Is your enterprise vulnerable to ‘deepfake’ technology? (The answer is yes)


You get an audio message from your CEO urgently requesting a money transfer. Or the VP of marketing leaves a voice message asking you to immediately send that file containing the company’s product launch schedule to an ultra-secure email address because she’s presenting to the board of directors in 20 minutes.

Are you going to demand proof that your CEO and VP of marketing are who they say they are? You might. Then again, you might not. After all, time is of the essence! Plus, how could it not be them? What, were they deepfaked?

Maybe. As Axios reports, “In the first signs of a mounting threat, criminals are starting to use deepfakes — starting with AI-generated audio — to impersonate CEOs and steal millions from companies, which are largely unprepared to combat them.”

Most of us are familiar with deepfakes in the celebrity realm, in which artificial intelligence (AI) and deep learning (hence the “deep” part of the portmanteau) are used to fake the voices — and sometimes the faces and bodies — of famous people. Deepfake audio is even easier than deepfake video (not that any deepfakes are easy; they do require some skills, time, and expense on the part of the creators). If the target is a prominent CEO, there’s a wealth of audio sources available online — interviews, earnings calls, conference speeches and panel appearances — that can be fed to an AI system capable of “learning” how to imitate not just a voice, but a personality.

This isn’t just a theory: Security vendor Symantec last summer revealed that deepfake perpetrators stole millions of dollars from three companies whose chief financial officers were duped by fake CEOs into transferring large amounts of cash.

“I don’t think corporate infrastructure is prepared for a world where you can’t trust the voice or video of your colleague anymore,” Henry Ajder of Deeptrace, a deepfakes-detection startup, told Axios.

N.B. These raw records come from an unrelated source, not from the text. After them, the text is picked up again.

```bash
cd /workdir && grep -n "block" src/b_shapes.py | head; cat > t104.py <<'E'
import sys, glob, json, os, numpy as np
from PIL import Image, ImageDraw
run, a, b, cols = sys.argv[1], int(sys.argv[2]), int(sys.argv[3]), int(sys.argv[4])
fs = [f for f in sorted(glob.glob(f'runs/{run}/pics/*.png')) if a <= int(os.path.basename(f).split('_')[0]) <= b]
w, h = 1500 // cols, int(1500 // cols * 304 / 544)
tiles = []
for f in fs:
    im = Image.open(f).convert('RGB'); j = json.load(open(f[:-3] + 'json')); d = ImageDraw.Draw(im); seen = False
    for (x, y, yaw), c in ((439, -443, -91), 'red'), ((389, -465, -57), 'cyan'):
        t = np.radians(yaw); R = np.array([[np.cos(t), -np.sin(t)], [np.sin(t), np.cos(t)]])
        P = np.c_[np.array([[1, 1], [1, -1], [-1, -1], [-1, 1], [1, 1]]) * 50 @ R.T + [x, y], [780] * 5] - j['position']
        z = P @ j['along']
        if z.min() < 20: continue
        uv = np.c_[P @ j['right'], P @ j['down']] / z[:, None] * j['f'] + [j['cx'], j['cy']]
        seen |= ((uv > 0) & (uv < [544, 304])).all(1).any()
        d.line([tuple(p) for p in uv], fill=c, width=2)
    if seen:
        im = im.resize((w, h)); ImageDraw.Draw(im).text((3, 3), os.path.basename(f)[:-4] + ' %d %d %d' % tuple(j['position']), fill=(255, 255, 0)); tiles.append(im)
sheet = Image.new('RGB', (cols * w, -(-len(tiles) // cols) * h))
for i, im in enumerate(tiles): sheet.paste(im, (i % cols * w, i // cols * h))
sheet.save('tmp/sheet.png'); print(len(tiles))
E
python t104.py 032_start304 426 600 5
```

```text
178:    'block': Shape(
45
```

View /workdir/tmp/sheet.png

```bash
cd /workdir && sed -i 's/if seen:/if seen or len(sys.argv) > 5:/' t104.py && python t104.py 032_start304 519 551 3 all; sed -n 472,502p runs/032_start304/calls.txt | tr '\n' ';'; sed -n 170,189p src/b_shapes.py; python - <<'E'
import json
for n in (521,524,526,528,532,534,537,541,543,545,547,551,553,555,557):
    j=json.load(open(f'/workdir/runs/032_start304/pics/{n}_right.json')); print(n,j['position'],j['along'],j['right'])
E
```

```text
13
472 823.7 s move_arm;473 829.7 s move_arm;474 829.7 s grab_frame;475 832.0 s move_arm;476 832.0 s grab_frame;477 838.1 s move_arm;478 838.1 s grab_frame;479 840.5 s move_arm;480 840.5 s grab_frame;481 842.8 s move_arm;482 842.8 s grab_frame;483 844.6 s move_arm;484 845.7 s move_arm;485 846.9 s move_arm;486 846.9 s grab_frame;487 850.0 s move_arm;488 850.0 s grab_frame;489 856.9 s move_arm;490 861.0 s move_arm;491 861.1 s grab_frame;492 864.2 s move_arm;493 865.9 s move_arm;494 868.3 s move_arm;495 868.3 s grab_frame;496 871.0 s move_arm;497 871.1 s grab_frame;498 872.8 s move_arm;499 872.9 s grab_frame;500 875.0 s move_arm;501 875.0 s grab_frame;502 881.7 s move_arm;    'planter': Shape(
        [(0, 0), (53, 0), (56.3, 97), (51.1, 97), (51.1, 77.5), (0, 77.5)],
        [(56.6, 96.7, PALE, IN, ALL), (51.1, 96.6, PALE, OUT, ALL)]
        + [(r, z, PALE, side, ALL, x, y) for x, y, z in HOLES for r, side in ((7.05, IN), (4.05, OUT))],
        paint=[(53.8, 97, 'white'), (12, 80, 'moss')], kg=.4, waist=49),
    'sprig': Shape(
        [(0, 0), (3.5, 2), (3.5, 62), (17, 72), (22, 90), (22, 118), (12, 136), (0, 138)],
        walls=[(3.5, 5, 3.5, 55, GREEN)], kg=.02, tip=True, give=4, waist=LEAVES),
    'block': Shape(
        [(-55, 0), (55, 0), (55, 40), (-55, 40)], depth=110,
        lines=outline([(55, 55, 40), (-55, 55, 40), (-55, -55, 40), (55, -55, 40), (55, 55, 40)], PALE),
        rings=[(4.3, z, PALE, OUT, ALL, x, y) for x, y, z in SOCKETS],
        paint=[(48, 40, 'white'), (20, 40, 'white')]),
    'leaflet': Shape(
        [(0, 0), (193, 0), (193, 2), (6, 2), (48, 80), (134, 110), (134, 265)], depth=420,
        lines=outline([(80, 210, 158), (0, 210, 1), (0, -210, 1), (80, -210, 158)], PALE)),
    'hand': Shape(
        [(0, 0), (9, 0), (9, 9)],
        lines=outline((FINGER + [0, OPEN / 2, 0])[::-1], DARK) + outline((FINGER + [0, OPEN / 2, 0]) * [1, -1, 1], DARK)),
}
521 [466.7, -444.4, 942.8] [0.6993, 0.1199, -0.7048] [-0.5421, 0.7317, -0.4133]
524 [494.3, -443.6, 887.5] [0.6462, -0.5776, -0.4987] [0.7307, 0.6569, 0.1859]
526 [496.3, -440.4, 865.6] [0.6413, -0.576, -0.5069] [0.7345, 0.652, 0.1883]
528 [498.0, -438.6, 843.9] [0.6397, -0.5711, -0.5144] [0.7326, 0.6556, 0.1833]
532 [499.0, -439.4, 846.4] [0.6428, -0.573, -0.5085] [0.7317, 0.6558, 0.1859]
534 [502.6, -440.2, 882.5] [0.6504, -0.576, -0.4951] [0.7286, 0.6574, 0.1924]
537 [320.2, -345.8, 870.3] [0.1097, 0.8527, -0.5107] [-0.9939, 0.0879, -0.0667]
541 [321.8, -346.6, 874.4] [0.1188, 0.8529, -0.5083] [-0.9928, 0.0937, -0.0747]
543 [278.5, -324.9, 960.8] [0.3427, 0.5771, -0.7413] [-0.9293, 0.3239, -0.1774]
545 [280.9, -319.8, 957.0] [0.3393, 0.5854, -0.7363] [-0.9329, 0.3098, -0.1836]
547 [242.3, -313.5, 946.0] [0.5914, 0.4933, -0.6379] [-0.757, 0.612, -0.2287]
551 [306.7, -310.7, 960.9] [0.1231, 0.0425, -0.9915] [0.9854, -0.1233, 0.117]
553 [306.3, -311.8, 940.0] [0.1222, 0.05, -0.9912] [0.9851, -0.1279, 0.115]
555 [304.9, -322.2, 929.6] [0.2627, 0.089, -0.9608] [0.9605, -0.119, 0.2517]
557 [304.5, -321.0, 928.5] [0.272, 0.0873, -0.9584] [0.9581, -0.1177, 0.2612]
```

Sure, Ajder works for a deepfake-detection vendor, but it’s hard to argue that he’s wrong. Deepfakes are one of many AI-related technologies for which societies and entire nations — never mind businesses! — are unprepared.

While Symantec, Deeptrace, and others are working on solutions to detect deepfakes, as often is the case with evolving digital security threats, the vendors are playing catchup. In the meantime, as deepfakes become more sophisticated and difficult to detect, enterprises may be forced to revise communications protocols to build procedural safeguards against digital deception.

Finally, the best defense for enterprises against deepfakes is awareness and, perhaps ironically, human instinct. Most of us have the ability to sense when something is a little “off,” whether it’s a person or a person’s story. It’s part of our survival instinct, built up and reinforced over thousands of generations. It’s the one edge we have over machines — for now. Let’s use it.